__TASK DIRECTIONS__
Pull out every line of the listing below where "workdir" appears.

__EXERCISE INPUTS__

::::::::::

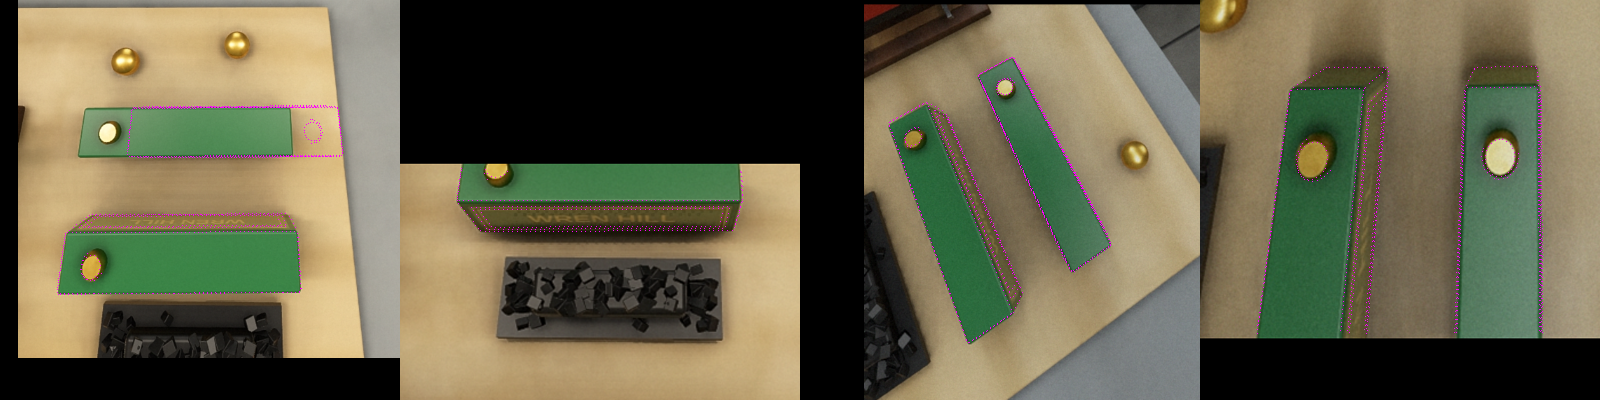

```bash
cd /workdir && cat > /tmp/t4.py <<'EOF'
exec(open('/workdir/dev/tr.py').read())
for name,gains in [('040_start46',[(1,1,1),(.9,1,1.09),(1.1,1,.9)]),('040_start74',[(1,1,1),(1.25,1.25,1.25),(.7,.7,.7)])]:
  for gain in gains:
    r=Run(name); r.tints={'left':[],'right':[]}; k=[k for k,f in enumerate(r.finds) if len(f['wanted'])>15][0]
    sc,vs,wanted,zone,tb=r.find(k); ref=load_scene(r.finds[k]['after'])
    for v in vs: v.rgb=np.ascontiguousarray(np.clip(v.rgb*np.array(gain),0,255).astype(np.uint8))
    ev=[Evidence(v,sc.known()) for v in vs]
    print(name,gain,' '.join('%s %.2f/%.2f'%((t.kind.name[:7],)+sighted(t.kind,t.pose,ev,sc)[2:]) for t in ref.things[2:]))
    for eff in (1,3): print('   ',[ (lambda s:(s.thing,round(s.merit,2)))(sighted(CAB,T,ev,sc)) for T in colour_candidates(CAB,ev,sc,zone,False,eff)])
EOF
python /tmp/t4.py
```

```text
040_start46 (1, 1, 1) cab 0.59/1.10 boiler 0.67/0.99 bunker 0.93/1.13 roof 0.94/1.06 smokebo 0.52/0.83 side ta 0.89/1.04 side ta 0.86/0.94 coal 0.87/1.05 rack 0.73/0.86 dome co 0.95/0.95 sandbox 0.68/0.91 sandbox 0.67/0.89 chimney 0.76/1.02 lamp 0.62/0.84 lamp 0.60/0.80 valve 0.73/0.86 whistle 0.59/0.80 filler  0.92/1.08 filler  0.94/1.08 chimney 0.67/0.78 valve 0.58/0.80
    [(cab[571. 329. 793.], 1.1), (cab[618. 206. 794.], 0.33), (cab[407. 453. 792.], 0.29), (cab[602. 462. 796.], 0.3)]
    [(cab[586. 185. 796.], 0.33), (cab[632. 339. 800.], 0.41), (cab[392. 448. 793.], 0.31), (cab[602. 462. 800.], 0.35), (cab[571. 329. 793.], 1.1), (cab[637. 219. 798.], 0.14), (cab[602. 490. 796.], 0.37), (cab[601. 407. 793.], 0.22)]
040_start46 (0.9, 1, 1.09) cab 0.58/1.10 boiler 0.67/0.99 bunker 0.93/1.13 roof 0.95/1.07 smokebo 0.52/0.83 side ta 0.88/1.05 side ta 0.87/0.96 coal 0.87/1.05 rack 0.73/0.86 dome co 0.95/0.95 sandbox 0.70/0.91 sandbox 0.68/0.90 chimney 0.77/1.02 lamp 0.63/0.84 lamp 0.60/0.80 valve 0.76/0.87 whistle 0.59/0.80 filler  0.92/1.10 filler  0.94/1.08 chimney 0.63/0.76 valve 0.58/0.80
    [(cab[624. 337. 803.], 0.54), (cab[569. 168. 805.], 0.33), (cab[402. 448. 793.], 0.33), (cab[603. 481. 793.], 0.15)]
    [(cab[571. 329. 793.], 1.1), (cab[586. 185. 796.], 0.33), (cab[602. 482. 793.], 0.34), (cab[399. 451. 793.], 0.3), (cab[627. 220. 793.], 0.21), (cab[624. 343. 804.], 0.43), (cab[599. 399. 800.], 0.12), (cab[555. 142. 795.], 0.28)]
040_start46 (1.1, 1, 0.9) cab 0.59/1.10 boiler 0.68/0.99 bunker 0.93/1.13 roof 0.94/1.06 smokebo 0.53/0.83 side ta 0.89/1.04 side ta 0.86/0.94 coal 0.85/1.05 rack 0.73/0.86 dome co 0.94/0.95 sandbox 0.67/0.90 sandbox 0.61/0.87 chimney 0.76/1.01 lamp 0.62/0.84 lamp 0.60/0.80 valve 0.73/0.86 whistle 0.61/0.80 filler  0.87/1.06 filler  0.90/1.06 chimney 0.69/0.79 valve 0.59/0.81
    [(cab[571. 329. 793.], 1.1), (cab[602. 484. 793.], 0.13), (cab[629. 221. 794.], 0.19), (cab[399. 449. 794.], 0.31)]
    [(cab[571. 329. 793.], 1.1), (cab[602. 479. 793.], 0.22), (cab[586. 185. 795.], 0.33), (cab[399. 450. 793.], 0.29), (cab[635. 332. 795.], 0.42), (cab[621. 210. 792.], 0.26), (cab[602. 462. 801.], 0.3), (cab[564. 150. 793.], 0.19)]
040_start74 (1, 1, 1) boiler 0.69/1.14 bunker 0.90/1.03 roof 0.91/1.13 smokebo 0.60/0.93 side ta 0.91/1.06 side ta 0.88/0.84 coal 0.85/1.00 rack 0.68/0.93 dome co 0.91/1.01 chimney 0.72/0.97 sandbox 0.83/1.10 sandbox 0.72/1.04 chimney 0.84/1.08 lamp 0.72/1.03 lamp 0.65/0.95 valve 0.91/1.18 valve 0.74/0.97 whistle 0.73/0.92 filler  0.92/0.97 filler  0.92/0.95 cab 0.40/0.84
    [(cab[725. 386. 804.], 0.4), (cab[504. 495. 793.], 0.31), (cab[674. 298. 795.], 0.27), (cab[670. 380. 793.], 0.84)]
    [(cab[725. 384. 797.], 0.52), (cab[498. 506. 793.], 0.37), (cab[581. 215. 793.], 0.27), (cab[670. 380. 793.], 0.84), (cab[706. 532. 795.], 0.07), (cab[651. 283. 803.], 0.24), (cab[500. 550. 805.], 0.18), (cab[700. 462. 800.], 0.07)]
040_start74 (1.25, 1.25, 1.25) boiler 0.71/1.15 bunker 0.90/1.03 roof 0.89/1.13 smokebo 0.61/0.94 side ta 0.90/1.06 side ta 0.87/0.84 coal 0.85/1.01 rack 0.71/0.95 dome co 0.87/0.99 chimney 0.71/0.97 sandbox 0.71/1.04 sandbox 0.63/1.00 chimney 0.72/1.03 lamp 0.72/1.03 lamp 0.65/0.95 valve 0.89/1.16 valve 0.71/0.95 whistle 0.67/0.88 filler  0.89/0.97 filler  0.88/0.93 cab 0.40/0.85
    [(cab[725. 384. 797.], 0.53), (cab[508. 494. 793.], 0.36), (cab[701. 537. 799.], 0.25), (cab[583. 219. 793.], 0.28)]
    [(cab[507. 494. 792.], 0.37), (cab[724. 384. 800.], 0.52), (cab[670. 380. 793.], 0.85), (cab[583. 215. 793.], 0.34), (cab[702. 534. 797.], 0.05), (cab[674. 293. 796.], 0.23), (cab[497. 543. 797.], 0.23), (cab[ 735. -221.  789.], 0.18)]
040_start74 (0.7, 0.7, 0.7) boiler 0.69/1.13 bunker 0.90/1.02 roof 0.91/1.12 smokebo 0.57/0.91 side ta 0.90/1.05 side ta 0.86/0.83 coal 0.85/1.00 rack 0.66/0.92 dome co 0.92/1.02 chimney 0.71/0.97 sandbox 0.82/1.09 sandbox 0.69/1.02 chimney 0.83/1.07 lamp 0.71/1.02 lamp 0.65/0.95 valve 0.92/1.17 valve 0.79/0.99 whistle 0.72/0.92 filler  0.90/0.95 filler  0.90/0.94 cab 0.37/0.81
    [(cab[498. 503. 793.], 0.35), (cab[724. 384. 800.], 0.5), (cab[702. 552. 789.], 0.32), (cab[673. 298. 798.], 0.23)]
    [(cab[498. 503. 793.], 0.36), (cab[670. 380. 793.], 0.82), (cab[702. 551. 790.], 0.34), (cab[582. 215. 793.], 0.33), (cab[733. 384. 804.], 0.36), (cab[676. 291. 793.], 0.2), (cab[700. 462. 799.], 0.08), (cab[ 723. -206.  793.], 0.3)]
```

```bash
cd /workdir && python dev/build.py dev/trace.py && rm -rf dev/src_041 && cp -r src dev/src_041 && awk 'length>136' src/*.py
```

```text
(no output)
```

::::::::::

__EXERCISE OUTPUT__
cd /workdir && cat > /tmp/t4.py <<'EOF'
exec(open('/workdir/dev/tr.py').read())
cd /workdir && python dev/build.py dev/trace.py && rm -rf dev/src_041 && cp -r src dev/src_041 && awk 'length>136' src/*.py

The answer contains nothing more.